力を基本単位に(2)  

(2017年8月6日)
(追加:2017年8月17日)


6月のブログ「力を基本単位に」で、質量でなく力を基本単位にすべきであることを説明した。これは独創的な見解ではなかった。

岩波基礎工学15固体力学I、山本義之、堀幸夫、1968年

(P.8)

力の単位[N]が国際単位系(SI)として採用されたのは1948年のことであるから、この本は1968年出版であるところをみると、完全にSI単位を無視していることになる。

現在は[質量]の単位が[kg]で基本単位とされ、[力]の単位が[N] で、組立単位として定められている。

                       [力]=[質量][長さ]/[時間]^2    ・・・    (1)

「固体力学 I 」では何が書かれているか、目次を紹介しておく。
第 I 編 構造設計の個体力学
第1章 個体力学と構造物
第2章 構造物のうける荷重
第3章 応力とひずみ
第4章 構造物の強さと機能
第5章 構造物の力学的性質(I)

この「固体力学 I 」の例でわかるように固体力学、材料力学、構造力学、等に類する他の教科書でも力の概念に(1)式は全く出て来ない。

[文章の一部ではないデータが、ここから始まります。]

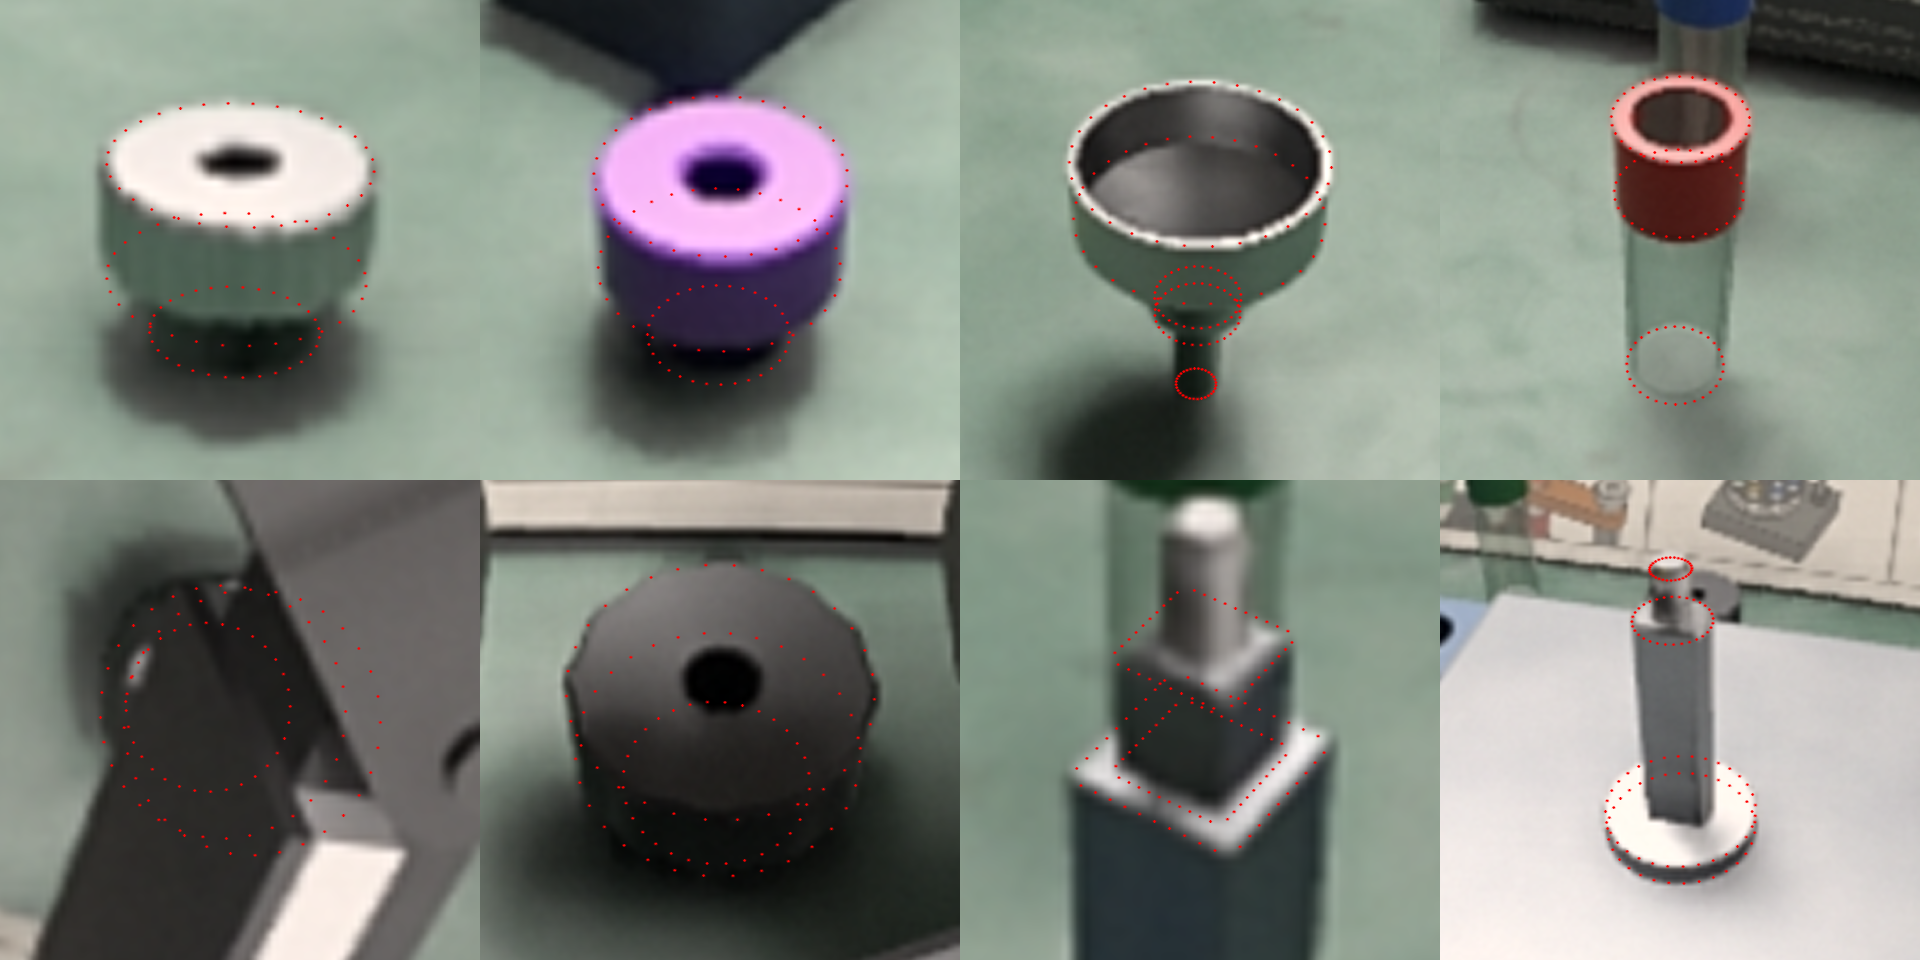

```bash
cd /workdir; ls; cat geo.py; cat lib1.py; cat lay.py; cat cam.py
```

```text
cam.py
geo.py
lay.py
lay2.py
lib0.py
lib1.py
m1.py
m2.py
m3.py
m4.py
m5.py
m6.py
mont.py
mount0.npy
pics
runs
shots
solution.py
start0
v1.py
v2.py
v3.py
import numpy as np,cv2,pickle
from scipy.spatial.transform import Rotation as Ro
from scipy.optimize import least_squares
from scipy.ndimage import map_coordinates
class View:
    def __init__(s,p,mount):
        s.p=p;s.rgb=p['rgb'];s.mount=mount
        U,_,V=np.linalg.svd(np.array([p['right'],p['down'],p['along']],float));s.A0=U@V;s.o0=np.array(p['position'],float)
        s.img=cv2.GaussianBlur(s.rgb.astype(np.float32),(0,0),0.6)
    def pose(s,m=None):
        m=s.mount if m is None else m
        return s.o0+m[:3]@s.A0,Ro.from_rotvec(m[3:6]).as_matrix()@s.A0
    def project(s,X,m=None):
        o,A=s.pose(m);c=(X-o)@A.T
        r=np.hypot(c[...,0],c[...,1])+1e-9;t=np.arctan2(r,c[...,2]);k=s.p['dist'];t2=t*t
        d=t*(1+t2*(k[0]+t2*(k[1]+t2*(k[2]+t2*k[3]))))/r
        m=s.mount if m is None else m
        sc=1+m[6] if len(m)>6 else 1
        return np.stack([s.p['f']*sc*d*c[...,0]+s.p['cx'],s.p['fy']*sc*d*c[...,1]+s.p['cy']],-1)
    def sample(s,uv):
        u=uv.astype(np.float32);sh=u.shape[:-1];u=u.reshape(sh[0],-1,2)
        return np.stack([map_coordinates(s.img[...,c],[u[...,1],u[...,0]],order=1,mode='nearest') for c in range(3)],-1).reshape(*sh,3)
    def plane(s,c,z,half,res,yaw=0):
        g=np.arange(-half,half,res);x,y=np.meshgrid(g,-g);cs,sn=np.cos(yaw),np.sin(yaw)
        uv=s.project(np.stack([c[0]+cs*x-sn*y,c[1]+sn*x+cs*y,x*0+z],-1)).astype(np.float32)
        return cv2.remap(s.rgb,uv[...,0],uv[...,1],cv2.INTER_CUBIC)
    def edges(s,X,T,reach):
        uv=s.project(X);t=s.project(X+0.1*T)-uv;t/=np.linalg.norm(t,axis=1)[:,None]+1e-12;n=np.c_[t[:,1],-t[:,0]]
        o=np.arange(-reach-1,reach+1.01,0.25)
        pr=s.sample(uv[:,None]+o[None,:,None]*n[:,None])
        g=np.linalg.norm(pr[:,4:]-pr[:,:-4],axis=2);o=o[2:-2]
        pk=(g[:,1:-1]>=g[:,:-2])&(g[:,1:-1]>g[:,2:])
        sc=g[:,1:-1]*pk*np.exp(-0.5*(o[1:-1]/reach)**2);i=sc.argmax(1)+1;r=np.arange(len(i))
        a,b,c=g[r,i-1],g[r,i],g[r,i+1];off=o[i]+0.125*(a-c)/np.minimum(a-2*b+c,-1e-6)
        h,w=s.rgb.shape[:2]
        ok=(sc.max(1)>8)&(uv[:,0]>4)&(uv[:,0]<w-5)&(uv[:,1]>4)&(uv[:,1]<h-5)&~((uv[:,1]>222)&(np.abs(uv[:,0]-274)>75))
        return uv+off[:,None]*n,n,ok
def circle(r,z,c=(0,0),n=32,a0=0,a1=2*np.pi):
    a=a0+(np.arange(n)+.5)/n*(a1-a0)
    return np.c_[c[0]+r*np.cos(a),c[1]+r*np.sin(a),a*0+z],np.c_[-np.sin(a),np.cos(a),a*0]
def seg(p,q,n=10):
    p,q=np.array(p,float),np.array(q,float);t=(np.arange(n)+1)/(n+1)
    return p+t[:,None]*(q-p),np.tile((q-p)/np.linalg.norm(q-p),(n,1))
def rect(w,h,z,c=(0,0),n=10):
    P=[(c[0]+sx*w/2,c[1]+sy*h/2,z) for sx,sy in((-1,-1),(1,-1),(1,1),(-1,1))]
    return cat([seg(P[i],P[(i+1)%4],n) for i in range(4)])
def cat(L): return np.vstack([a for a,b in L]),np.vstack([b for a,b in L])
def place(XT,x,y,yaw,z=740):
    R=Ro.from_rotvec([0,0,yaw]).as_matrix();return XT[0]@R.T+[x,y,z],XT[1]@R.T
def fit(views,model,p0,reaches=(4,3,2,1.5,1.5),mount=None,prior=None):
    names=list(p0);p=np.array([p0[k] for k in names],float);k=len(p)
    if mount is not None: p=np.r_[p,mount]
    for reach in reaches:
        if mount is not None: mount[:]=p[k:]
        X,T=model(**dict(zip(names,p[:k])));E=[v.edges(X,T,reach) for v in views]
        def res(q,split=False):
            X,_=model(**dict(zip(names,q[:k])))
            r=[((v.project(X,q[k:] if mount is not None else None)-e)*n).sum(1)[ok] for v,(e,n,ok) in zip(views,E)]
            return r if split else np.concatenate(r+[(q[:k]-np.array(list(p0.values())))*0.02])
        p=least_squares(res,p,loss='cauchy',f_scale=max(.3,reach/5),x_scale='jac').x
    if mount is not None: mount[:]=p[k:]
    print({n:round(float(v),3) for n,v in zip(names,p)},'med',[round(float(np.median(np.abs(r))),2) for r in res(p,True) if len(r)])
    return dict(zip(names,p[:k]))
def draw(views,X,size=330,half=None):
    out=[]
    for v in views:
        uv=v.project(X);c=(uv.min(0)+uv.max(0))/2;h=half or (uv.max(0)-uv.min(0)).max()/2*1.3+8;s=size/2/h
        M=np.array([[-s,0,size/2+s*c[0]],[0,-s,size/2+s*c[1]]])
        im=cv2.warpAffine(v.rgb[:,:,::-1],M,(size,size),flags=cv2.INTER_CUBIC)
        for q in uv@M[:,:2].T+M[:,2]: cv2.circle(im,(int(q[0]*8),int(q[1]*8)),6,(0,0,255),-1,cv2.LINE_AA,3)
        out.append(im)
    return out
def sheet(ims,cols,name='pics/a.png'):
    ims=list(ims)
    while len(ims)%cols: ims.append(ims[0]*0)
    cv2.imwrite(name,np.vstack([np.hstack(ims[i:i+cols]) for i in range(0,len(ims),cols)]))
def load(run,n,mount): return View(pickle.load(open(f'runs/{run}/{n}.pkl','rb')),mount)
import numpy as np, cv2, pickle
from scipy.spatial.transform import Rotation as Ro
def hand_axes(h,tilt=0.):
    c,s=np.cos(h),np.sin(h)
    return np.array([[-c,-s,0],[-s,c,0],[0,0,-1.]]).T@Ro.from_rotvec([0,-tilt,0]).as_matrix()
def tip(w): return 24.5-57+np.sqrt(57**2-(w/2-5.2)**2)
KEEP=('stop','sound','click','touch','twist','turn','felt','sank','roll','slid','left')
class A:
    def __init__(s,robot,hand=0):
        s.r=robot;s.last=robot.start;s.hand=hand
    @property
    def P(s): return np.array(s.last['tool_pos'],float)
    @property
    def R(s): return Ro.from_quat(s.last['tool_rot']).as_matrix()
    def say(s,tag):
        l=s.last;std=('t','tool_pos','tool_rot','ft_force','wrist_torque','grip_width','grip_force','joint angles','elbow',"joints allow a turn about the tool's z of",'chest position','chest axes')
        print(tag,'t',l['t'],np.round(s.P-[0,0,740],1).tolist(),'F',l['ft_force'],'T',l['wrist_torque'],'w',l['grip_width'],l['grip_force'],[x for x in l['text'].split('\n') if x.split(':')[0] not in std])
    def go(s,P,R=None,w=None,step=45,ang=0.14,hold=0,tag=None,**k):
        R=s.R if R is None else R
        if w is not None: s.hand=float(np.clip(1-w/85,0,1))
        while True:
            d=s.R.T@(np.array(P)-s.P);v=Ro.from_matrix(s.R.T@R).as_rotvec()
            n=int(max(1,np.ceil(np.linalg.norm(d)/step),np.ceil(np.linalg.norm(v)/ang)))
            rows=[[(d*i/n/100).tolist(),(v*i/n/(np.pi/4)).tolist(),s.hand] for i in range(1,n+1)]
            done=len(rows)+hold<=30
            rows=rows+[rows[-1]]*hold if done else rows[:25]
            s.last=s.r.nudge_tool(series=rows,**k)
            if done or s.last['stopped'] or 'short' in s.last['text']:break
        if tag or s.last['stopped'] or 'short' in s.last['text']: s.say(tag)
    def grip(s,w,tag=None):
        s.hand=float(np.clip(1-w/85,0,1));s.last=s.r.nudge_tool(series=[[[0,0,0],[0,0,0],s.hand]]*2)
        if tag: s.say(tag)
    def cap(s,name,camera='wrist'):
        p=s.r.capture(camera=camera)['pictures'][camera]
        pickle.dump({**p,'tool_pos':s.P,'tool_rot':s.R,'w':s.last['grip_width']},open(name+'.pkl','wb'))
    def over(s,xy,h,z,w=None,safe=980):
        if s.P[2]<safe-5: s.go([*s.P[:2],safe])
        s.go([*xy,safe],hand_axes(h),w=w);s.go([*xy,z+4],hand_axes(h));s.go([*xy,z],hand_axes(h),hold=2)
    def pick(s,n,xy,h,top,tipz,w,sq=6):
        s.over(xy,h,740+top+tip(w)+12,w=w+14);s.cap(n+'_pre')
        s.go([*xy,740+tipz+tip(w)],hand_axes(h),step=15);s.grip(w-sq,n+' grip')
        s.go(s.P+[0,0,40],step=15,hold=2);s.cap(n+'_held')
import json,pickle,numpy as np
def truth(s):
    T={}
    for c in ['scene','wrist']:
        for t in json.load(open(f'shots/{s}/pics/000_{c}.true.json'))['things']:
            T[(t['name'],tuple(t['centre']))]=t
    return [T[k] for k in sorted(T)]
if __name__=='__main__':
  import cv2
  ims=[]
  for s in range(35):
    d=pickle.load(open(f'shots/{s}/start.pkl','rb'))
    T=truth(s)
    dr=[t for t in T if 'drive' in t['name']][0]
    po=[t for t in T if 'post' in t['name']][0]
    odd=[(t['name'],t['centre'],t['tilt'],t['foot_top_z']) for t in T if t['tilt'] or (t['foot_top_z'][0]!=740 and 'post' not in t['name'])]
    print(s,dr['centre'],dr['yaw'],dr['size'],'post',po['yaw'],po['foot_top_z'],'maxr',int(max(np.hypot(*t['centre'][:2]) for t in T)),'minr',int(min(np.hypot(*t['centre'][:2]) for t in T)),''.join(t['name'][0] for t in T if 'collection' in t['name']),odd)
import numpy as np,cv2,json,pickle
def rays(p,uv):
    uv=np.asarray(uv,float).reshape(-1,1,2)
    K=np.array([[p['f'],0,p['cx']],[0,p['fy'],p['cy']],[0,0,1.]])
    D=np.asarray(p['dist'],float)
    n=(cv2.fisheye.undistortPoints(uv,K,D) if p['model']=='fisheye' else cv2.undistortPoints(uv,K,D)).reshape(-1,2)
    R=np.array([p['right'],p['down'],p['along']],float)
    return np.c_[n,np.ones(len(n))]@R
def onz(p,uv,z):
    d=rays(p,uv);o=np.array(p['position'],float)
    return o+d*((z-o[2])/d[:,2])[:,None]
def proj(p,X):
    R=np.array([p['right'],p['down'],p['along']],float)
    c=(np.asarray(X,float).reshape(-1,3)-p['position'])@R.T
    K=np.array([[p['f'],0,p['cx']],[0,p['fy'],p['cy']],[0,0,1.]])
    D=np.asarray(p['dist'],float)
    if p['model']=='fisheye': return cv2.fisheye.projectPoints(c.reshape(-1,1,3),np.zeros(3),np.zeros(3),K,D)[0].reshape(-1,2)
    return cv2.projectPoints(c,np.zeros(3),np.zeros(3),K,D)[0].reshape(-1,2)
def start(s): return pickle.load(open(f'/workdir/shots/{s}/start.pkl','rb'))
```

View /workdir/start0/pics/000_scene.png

もっぱら応力・ひずみの関係で表現されている。

これに反して、単に力学と表示された教科書では、軌道解析、天体力学など、運動解析に関して力の作用が説かれている。いわゆるニュートン力学である。従って、力の定義はニュートンの運動の第2法則でもある(1)式であり、現行の[N] =[kg][m]/[s]^2 とされている。力が作用した物体に生ずる応力・ひずみの説明はまず出てこない。

国際単位系を決める会議のメンバーは力に関しては運動に関心のある物理学者が支配的で応力・ひずみに関心がある工学者は誰もいなかったのであろう。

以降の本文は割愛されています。